How do improvisatory practices affect the production, dissemination and reception of new media art?

What are the impacts of electronic and social media on poetry, literature and other textual practices? How is the study of print culture impacted by a critical emphasis on improvisation?

How can methods and approaches that have emerged from improvisation studies be deployed to assess the velocity of information, and the pace of the transformation of the human archive? What are the emerging temporalities of writing?

How do new media offer a means to investigate the permeability of the academic and non-academic worlds?

What are the key tropes around which inquiry into text and media in improvisation takes place? (Some of the tropes we mentioned included membrane, network, fractal, pod, articulation, mix, polyphony, voice, texture, ear.)

How does improvisation both expose and re-instantiate inherent social power structures, especially around concepts of authority and expertise?

How do social and electronic media influence reading and reception?

How do text and media studies articulate with improvisational pedagogy across the disciplines?

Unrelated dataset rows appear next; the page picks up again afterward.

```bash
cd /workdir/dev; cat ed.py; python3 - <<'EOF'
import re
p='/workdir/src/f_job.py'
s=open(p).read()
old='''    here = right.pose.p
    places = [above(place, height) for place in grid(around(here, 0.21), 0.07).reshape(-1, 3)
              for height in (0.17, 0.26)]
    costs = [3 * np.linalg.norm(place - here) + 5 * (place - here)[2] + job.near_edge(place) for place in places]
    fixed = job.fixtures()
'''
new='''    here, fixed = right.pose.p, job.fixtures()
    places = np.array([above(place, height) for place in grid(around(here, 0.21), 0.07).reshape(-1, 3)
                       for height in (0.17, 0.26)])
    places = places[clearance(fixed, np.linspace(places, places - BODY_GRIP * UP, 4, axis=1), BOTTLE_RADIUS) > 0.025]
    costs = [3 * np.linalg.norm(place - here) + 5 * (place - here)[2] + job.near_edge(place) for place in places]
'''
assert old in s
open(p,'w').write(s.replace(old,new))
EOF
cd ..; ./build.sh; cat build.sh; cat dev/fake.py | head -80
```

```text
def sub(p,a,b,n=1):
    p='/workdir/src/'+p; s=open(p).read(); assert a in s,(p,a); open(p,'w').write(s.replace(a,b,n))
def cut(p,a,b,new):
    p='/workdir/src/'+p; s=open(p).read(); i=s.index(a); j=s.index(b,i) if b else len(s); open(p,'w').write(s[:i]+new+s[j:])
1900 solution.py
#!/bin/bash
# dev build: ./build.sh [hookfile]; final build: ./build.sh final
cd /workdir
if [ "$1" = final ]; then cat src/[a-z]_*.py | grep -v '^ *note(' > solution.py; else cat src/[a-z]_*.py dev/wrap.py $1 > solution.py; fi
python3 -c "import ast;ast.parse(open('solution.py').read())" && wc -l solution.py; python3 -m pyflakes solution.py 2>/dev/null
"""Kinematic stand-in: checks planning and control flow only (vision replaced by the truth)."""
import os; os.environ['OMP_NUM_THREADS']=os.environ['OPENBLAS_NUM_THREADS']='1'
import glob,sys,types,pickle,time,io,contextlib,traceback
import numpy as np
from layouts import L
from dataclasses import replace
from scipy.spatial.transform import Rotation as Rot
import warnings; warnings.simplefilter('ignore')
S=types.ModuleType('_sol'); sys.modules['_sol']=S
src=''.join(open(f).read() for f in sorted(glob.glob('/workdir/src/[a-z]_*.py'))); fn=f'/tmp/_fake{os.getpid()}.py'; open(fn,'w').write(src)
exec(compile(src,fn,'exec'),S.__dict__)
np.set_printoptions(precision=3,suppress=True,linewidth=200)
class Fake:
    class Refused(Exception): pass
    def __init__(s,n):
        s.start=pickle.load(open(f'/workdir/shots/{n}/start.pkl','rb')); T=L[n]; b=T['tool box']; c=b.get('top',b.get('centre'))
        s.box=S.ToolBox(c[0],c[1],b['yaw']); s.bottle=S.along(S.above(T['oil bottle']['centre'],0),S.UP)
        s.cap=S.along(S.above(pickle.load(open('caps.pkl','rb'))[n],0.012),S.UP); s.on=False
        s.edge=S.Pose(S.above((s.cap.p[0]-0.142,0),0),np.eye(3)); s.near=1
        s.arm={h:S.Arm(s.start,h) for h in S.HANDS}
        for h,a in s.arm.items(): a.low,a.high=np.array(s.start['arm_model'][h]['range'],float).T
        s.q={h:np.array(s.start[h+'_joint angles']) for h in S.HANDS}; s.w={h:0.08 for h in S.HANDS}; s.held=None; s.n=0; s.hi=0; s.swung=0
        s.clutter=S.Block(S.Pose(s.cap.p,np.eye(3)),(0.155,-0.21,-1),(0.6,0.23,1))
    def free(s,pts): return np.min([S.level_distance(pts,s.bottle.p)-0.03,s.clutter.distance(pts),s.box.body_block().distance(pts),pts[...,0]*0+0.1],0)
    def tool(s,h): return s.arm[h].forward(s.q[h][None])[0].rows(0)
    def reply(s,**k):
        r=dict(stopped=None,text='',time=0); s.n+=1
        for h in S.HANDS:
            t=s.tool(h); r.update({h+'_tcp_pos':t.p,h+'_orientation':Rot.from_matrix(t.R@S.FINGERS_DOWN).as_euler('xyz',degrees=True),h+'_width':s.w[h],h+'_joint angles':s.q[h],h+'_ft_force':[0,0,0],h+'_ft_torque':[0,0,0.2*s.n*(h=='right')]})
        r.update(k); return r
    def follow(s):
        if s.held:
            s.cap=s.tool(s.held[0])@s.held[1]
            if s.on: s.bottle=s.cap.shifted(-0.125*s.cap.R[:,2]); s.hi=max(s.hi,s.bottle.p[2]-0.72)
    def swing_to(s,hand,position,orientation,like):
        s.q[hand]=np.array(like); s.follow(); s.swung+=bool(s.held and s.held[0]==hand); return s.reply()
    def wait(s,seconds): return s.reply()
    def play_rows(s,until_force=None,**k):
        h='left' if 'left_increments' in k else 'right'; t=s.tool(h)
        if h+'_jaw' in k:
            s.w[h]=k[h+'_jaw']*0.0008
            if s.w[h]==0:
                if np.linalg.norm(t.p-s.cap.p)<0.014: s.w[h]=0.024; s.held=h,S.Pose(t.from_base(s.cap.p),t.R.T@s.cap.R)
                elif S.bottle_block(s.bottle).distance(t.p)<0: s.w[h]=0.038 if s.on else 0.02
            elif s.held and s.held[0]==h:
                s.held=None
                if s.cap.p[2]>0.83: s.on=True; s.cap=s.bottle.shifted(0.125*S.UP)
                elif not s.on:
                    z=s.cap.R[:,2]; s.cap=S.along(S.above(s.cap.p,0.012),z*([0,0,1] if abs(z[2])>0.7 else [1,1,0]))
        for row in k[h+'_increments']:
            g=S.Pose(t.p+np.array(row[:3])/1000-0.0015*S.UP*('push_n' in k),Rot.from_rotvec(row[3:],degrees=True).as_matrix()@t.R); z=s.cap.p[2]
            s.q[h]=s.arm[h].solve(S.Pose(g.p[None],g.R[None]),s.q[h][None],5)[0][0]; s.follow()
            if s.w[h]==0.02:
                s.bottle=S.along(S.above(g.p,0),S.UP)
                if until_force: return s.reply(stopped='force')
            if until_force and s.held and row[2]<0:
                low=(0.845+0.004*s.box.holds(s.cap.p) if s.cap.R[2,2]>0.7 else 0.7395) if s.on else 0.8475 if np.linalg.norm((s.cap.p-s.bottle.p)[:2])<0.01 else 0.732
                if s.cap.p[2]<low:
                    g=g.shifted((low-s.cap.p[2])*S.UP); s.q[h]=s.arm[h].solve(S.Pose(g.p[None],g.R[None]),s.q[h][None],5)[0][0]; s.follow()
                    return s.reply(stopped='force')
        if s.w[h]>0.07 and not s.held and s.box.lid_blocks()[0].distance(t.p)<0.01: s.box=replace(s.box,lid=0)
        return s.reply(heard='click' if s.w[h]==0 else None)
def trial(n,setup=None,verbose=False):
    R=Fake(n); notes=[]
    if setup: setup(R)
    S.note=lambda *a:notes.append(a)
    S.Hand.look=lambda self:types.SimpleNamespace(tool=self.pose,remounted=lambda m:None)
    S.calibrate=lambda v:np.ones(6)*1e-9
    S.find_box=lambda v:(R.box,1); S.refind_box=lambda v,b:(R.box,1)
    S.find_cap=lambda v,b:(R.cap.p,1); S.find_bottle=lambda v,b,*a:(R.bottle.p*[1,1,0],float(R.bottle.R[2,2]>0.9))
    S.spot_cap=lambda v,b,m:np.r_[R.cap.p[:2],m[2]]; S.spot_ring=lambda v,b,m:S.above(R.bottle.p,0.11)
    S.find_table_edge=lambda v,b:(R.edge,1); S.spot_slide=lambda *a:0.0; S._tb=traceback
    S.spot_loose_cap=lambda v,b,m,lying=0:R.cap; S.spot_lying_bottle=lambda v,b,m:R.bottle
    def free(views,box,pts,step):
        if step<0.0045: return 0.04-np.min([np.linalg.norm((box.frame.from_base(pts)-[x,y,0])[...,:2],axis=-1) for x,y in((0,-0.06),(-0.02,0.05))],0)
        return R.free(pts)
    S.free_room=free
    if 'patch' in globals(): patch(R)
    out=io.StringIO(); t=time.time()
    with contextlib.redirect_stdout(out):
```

What does the study of improvisation, text and media bring to the understanding of canon, of expertise, genius and orthodoxy? How are we to accept or to resist the tendencies for improvisational tactics to becomes orthodoxies or ideologies?

How are practices of appropriation, borrowing, imitation, representation and revision managed through improvisation?

Our hope was that these questions, and others, might serve as contingent focal points, both to understand the work that has been ongoing in this sub-field and to provoke and urge the development of new work.